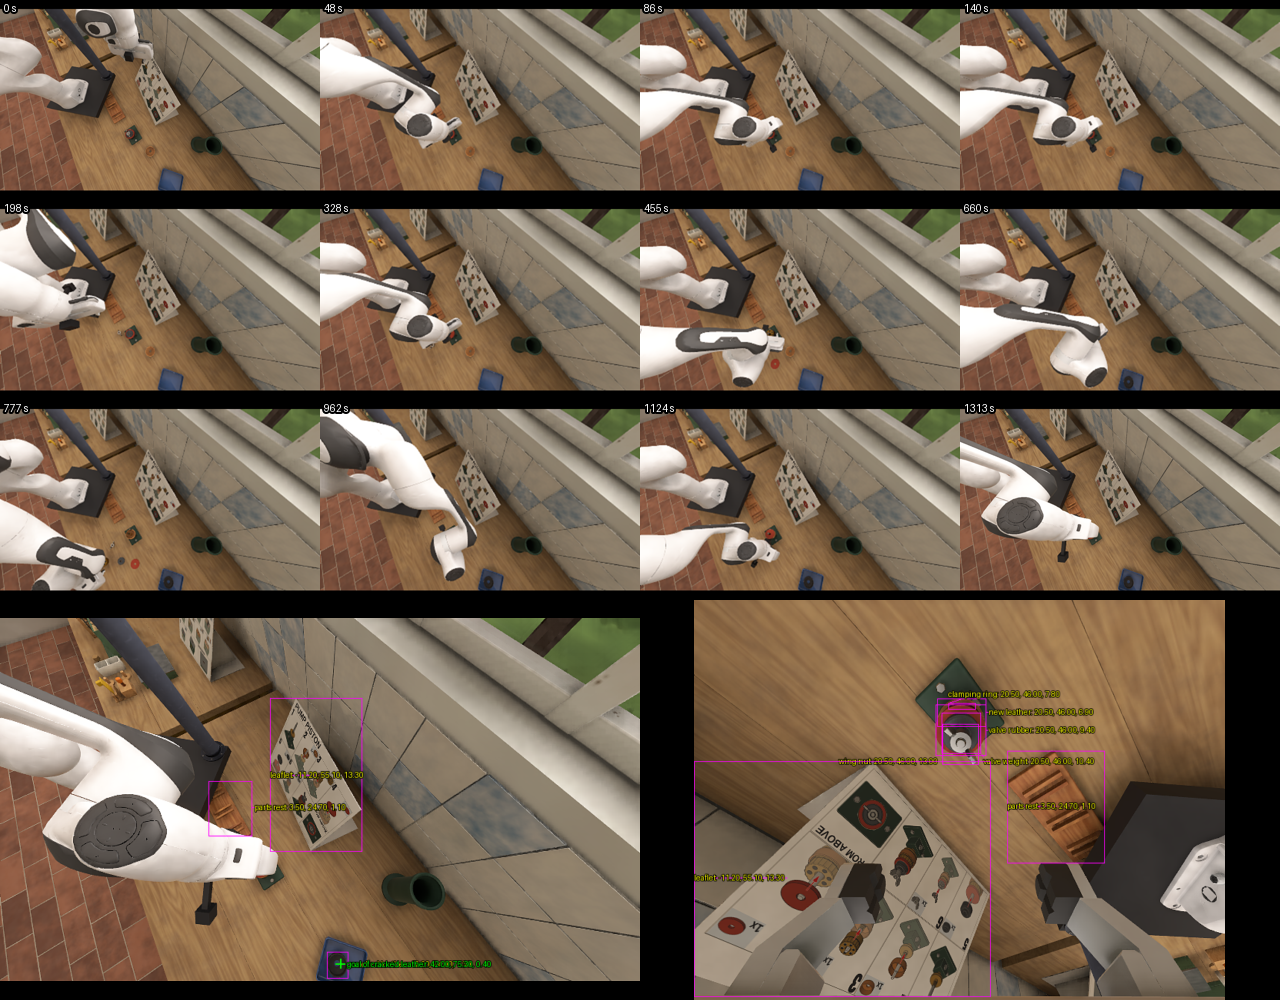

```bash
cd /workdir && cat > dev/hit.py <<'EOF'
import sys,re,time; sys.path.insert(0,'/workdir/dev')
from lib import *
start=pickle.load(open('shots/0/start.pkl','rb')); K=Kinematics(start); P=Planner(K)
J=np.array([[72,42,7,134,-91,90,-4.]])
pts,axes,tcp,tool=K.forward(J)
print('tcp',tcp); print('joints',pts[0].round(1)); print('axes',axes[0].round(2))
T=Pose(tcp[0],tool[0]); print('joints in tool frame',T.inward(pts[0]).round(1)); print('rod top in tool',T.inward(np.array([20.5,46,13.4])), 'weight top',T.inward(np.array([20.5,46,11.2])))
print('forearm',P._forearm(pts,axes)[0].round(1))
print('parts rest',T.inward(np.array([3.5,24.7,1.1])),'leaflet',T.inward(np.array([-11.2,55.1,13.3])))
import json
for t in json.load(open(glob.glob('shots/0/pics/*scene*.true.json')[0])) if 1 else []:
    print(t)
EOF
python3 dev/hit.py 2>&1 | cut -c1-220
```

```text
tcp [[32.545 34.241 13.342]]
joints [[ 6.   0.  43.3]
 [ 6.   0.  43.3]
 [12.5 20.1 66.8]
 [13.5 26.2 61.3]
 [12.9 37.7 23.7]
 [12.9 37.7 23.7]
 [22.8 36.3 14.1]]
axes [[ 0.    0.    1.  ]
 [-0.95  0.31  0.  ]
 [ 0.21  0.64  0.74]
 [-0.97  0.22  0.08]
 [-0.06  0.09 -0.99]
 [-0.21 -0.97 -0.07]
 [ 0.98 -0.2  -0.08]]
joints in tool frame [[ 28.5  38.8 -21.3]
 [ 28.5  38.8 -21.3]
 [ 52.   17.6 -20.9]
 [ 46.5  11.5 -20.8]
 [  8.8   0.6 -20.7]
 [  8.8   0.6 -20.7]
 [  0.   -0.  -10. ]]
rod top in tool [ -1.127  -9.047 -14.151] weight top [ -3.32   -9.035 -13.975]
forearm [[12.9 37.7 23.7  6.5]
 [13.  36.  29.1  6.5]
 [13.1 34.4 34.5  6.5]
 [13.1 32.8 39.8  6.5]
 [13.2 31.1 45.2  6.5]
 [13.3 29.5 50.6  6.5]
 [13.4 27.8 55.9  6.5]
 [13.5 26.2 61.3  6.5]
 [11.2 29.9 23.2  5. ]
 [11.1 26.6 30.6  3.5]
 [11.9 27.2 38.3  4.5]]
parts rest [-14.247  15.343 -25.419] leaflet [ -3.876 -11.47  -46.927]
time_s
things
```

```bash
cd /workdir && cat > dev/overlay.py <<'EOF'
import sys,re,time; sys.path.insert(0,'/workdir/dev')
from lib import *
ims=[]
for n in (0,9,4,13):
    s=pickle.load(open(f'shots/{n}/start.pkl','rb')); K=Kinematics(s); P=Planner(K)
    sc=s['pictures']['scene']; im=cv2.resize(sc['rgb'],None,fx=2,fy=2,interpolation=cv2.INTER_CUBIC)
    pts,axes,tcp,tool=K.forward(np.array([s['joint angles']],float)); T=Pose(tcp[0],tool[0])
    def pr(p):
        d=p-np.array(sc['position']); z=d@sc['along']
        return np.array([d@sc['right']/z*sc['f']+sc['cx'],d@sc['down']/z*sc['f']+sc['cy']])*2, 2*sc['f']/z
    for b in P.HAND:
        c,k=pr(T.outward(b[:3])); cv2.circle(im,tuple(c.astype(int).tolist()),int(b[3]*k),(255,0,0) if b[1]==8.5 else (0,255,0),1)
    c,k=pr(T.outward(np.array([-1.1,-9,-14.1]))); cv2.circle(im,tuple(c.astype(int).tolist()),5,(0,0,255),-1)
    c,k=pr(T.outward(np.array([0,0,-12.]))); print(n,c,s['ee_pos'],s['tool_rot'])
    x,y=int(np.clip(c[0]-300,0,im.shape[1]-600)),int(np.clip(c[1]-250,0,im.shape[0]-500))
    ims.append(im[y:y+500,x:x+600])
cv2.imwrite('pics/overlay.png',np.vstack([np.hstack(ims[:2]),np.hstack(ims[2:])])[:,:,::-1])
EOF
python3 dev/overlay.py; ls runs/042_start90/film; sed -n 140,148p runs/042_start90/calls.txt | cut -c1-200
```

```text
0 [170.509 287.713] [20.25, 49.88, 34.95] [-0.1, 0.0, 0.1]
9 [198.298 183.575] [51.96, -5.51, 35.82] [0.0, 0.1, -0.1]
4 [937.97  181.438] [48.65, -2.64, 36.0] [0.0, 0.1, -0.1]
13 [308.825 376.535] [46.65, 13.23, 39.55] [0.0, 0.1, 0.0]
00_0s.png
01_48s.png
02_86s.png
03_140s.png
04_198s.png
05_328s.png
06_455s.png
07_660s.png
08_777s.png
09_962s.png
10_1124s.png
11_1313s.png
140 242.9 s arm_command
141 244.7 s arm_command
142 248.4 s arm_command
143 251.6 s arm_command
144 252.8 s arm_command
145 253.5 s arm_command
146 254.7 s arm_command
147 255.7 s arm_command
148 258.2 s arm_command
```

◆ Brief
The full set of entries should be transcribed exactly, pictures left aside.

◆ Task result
```bash
cd /workdir && cat > dev/hit.py <<'EOF'
import sys,re,time; sys.path.insert(0,'/workdir/dev')
from lib import *
start=pickle.load(open('shots/0/start.pkl','rb')); K=Kinematics(start); P=Planner(K)
J=np.array([[72,42,7,134,-91,90,-4.]])
pts,axes,tcp,tool=K.forward(J)
print('tcp',tcp); print('joints',pts[0].round(1)); print('axes',axes[0].round(2))
T=Pose(tcp[0],tool[0]); print('joints in tool frame',T.inward(pts[0]).round(1)); print('rod top in tool',T.inward(np.array([20.5,46,13.4])), 'weight top',T.inward(np.array([20.5,46,11.2])))
print('forearm',P._forearm(pts,axes)[0].round(1))
print('parts rest',T.inward(np.array([3.5,24.7,1.1])),'leaflet',T.inward(np.array([-11.2,55.1,13.3])))
import json
for t in json.load(open(glob.glob('shots/0/pics/*scene*.true.json')[0])) if 1 else []:
    print(t)
EOF
python3 dev/hit.py 2>&1 | cut -c1-220
```

```text
tcp [[32.545 34.241 13.342]]
joints [[ 6.   0.  43.3]
 [ 6.   0.  43.3]
 [12.5 20.1 66.8]
 [13.5 26.2 61.3]
 [12.9 37.7 23.7]
 [12.9 37.7 23.7]
 [22.8 36.3 14.1]]
axes [[ 0.    0.    1.  ]
 [-0.95  0.31  0.  ]
 [ 0.21  0.64  0.74]
 [-0.97  0.22  0.08]
 [-0.06  0.09 -0.99]
 [-0.21 -0.97 -0.07]
 [ 0.98 -0.2  -0.08]]
joints in tool frame [[ 28.5  38.8 -21.3]
 [ 28.5  38.8 -21.3]
 [ 52.   17.6 -20.9]
 [ 46.5  11.5 -20.8]
 [  8.8   0.6 -20.7]
 [  8.8   0.6 -20.7]
 [  0.   -0.  -10. ]]
rod top in tool [ -1.127  -9.047 -14.151] weight top [ -3.32   -9.035 -13.975]
forearm [[12.9 37.7 23.7  6.5]
 [13.  36.  29.1  6.5]
 [13.1 34.4 34.5  6.5]
 [13.1 32.8 39.8  6.5]
 [13.2 31.1 45.2  6.5]
 [13.3 29.5 50.6  6.5]
 [13.4 27.8 55.9  6.5]
 [13.5 26.2 61.3  6.5]
 [11.2 29.9 23.2  5. ]
 [11.1 26.6 30.6  3.5]
 [11.9 27.2 38.3  4.5]]
parts rest [-14.247  15.343 -25.419] leaflet [ -3.876 -11.47  -46.927]
time_s
things
```

```bash
cd /workdir && cat > dev/overlay.py <<'EOF'
import sys,re,time; sys.path.insert(0,'/workdir/dev')
from lib import *
ims=[]
for n in (0,9,4,13):
    s=pickle.load(open(f'shots/{n}/start.pkl','rb')); K=Kinematics(s); P=Planner(K)
    sc=s['pictures']['scene']; im=cv2.resize(sc['rgb'],None,fx=2,fy=2,interpolation=cv2.INTER_CUBIC)
    pts,axes,tcp,tool=K.forward(np.array([s['joint angles']],float)); T=Pose(tcp[0],tool[0])
    def pr(p):
        d=p-np.array(sc['position']); z=d@sc['along']
        return np.array([d@sc['right']/z*sc['f']+sc['cx'],d@sc['down']/z*sc['f']+sc['cy']])*2, 2*sc['f']/z
    for b in P.HAND:
        c,k=pr(T.outward(b[:3])); cv2.circle(im,tuple(c.astype(int).tolist()),int(b[3]*k),(255,0,0) if b[1]==8.5 else (0,255,0),1)
    c,k=pr(T.outward(np.array([-1.1,-9,-14.1]))); cv2.circle(im,tuple(c.astype(int).tolist()),5,(0,0,255),-1)
    c,k=pr(T.outward(np.array([0,0,-12.]))); print(n,c,s['ee_pos'],s['tool_rot'])
    x,y=int(np.clip(c[0]-300,0,im.shape[1]-600)),int(np.clip(c[1]-250,0,im.shape[0]-500))
    ims.append(im[y:y+500,x:x+600])
cv2.imwrite('pics/overlay.png',np.vstack([np.hstack(ims[:2]),np.hstack(ims[2:])])[:,:,::-1])
EOF
python3 dev/overlay.py; ls runs/042_start90/film; sed -n 140,148p runs/042_start90/calls.txt | cut -c1-200
```

```text
0 [170.509 287.713] [20.25, 49.88, 34.95] [-0.1, 0.0, 0.1]
9 [198.298 183.575] [51.96, -5.51, 35.82] [0.0, 0.1, -0.1]
4 [937.97  181.438] [48.65, -2.64, 36.0] [0.0, 0.1, -0.1]
13 [308.825 376.535] [46.65, 13.23, 39.55] [0.0, 0.1, 0.0]
00_0s.png
01_48s.png
02_86s.png
03_140s.png
04_198s.png
05_328s.png
06_455s.png
07_660s.png
08_777s.png
09_962s.png
10_1124s.png
11_1313s.png
140 242.9 s arm_command
141 244.7 s arm_command
142 248.4 s arm_command
143 251.6 s arm_command
144 252.8 s arm_command
145 253.5 s arm_command
146 254.7 s arm_command
147 255.7 s arm_command
148 258.2 s arm_command
```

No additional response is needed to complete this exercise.